Bu taşlara sahip olmadan, hiçbir toplumsal faaliyet inşa edilemez. Bütün toplumsal gelişmeler ya da toplumsal inşaların fikirle, zihniyetle geliştiği bilinmektedir. Fikir ve fikri oluşturan tüm kuramlar birçok kavramla örülür, oluşur. Mitolojiden dine, ekonomiden politikaya kadar tüm kurumların oluşması ve yürümesi; dil, kavram ve bunlara dayalı düşünce gücüyle mümkündür.

Tarihsel toplumun ilk evrelerinde zihinde soyutlama ve buna paralel simgesel dil gelişmediğinden bir şeyi anlatmak için işaret yani beden dilini kullandıklarını biliyoruz. Bu durumun anlam bulma ve anlamı büyütmede ne kadar zor olduğunu tahmin edebilmek mümkün.  Daha sonra insanın analitik zekasıyla gelişen soyutlama ve bunu dile dökme olan kavramsallaştırmanın büyük bir zihinsel devrim olduğu tartışılmazdır. Zihnimiz bir olgunun veya herhangi bir olayın genel tasarımına giderek soyutlama sonucu, onu ifade etme, dile dökme, kavramsallaştırma gücüne ulaşmıştır. O halde kavram; bir nesnenin zihindeki soyut ve genel tasarımıyla ortak özelliklerine, ortak ifadesine kavuşma gücü ve ifadesi diyebiliriz. Kavram; Türkçe kavramaktan ya da anlamaktan türüyor. Kürtçede de “têgehveya têgin” olup “têgihiştin” den yani anlamak ve ulaşmaktan geliyor. ‘Anlama ulaşmak’ gibi daha derin bir anlam gücünü Kürtçe de buluyoruz.

Kavram yani toplumun ilk zihni faaliyeti olan kavramsallaştırma o toplumun anlam gücüdür. Evrende tüm canlılar yaşamlarını sürdürmek için beslenme, üreme(çoğalma) ve korunma olarak üç temel faaliyete bulunduklarını biliyoruz. İnsan bu yaşam faaliyetlerinde bulunurken tüm diğer canlılardan farklı olarak toplumsallaşma, kendi farkına varma, kendini anlamlandırma arayışı ve eyleminin sahibidir. Toplumsallaşma faaliyeti beslenmeden yeniden üretmeye kadar tüm yaşam faaliyetlerini bilinçli yürütme olayıdır. Toplumsuz kendini yeniden üretemez ancak hayvanlar düzeyinde içgüdüsel bir çoğalma seviyesinde kalır. Toplum olma ve yürüme, dil ve usla mümkündür. Dilini ve usunu yitiren bir toplum bitmiş veya başka bir şey olmuş sayılmaktadır. Dolayısıyla bir toplum için temel olan, bir hayvan gibi maddi varlığını sürdürmeden öteye, dil ve us gücüyle toplumsal hafızaya, geleneğe, dine, felsefeye, bilime ulaşmaya zincirlemesine yol açan zihinsel gelişmedir.

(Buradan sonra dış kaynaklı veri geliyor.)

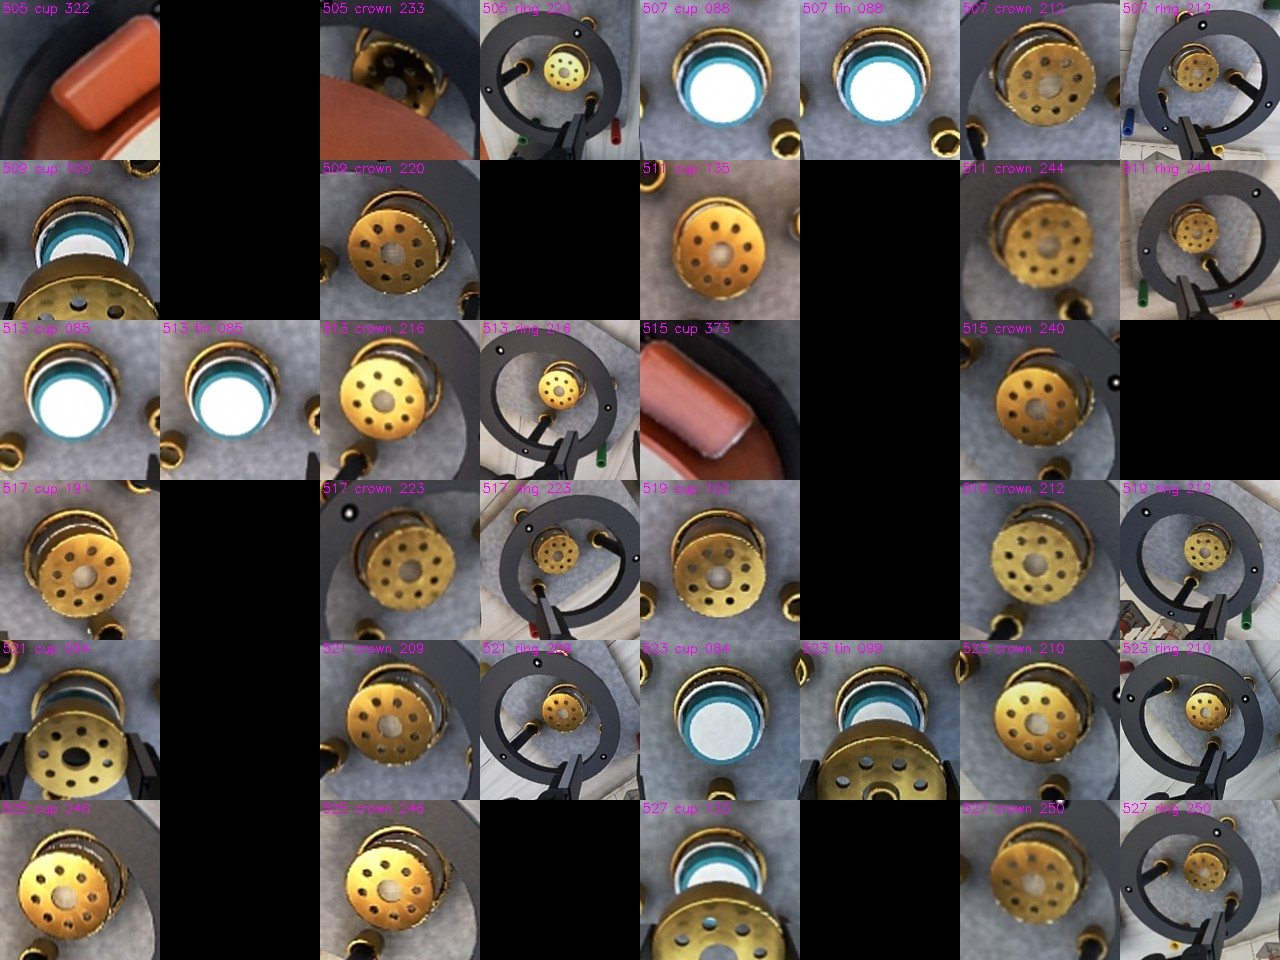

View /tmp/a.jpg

 Toplum ilk anlam arayışını ve anlam gücünü temel yaşam ihtiyaçları etrafında geliştirmiş olmalı ki beslenme ihtiyacı için buldukları besin maddesine ilk anlam yükleme yani kavramlaştırma kauta olmuştur. Yiyecek ve gıda anlamına gelen kauta kutsal olup, anlam gücü günümüze kadar ulaşmıştır. Kürtlerde halen bazı yerlerde kışlık besin maddelerine ihtiyaçlarına kut denmesi, komünal bir ruhla bayram havasında kutsallıkla hazırlanması toplumun kendi anlam gücüne sahip çıktığını gösterir. Toplumun her bir anlam düzeyi ve buna dayalı kavramsallaştırma gücü büyük kutlamalara ve bayramlara vesile olmuştur.  Toplumun ilk evrelerinde yeni kavramlar adeta gerçeğin kendisiymiş gibi büyüleyici bir anlama sahiptir. Kavramla gerçeklik aynıymış gibi algılanmakta, kavram gerçeğin kendisi yerine konmaktadır.

Toplum için bu kadar kutsal ve önemli olan kavramsallaştırma eylemi uygarlıkla birlikte parçalanmıştır. Uygarlık her şeyden önce toplumun anlam dünyasının parçalanmasıdır. Uygarlık öncesi kavramsallaştırma toplumun ortak anlam gücü olduğundan toplumsallığı güçlendiren, geliştiren, zenginleştiren olgulardı ve kutsallık atfedilirdi. Henüz kavramlar temiz ve saftı. Uygarlık güçlerince kirletilmemiş, çarpıtılmamışlardı. Kavramlar tüm toplumun ortak inşası, yaratımı ve ortak dili zihniyetiydi. Kavramlardan farklı şeylerin algılanması bir uygarlık icadıdır. Bu parçalanmayla toplum parçalanmıştır.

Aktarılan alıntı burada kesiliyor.